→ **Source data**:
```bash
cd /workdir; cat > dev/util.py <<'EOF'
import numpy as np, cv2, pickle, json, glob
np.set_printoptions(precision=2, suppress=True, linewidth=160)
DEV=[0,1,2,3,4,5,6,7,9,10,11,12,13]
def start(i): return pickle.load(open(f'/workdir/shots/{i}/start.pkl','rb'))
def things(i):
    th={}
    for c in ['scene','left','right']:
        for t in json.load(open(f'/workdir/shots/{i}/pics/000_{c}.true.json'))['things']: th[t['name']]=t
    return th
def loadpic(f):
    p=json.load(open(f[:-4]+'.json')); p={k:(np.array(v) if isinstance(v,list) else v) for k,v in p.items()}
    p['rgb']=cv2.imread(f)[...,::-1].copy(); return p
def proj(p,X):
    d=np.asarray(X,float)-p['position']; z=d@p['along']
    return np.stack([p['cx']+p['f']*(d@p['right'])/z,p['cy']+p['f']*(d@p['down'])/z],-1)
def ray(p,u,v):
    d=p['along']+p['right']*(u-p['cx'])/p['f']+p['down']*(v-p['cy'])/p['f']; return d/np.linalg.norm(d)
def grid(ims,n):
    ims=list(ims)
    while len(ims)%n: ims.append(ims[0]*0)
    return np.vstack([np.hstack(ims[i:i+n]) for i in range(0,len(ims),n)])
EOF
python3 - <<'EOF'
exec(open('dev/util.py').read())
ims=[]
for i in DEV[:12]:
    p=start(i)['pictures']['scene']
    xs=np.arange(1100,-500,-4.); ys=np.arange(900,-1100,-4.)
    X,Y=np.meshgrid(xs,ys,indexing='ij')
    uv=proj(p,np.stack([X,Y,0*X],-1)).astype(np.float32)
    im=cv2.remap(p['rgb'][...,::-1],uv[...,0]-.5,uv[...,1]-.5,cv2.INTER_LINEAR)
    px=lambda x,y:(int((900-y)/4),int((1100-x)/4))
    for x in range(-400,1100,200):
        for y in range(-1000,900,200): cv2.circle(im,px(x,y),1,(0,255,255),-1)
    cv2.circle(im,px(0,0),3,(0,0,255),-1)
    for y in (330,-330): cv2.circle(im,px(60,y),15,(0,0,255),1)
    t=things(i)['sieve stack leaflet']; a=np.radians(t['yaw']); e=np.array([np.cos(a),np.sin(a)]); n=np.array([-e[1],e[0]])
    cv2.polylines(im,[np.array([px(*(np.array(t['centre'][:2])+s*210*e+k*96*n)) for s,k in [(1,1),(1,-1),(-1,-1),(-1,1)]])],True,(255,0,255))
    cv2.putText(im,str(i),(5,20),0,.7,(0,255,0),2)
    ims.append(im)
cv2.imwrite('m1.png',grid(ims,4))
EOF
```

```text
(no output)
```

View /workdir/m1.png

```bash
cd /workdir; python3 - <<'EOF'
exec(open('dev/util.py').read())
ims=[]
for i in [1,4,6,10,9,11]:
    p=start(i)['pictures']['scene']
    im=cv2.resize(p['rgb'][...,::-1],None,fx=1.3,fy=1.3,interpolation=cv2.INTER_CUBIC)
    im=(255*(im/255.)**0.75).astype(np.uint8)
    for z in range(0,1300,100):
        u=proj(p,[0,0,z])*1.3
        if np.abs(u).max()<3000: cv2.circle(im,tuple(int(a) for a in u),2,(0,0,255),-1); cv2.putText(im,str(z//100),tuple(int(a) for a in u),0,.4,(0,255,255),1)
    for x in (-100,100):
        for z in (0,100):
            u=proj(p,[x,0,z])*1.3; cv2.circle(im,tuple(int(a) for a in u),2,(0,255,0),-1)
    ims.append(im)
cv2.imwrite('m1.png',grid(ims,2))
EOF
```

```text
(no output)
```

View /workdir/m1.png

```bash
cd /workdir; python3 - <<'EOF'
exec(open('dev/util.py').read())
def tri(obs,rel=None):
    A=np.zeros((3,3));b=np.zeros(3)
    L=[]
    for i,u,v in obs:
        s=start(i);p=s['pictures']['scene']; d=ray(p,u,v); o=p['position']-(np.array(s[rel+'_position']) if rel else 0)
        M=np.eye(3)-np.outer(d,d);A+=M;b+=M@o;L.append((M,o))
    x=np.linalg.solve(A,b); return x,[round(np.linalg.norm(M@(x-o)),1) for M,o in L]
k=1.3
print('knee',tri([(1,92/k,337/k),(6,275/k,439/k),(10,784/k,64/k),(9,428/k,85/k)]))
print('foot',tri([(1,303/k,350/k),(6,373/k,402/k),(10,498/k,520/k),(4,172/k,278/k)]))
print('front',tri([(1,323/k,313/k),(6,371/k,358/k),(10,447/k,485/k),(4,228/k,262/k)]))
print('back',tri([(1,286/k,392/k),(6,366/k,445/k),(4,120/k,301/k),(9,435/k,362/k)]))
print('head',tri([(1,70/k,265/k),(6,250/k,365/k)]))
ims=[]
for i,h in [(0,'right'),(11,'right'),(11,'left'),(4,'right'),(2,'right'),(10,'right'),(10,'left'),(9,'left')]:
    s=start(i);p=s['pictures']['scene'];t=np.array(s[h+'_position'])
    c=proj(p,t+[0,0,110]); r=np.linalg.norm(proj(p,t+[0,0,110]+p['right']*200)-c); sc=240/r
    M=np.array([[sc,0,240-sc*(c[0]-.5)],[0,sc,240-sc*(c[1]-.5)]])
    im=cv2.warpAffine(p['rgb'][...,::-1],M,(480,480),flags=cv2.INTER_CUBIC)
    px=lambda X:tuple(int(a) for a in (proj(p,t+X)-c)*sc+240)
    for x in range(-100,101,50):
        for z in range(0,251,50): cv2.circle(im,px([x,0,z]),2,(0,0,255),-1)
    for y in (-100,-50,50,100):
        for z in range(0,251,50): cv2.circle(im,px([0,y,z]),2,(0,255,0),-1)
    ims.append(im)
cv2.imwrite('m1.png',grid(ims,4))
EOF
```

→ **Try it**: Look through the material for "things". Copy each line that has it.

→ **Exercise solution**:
def things(i):
        for t in json.load(open(f'/workdir/shots/{i}/pics/000_{c}.true.json'))['things']: th[t['name']]=t
    t=things(i)['sieve stack leaflet']; a=np.radians(t['yaw']); e=np.array([np.cos(a),np.sin(a)]); n=np.array([-e[1],e[0]])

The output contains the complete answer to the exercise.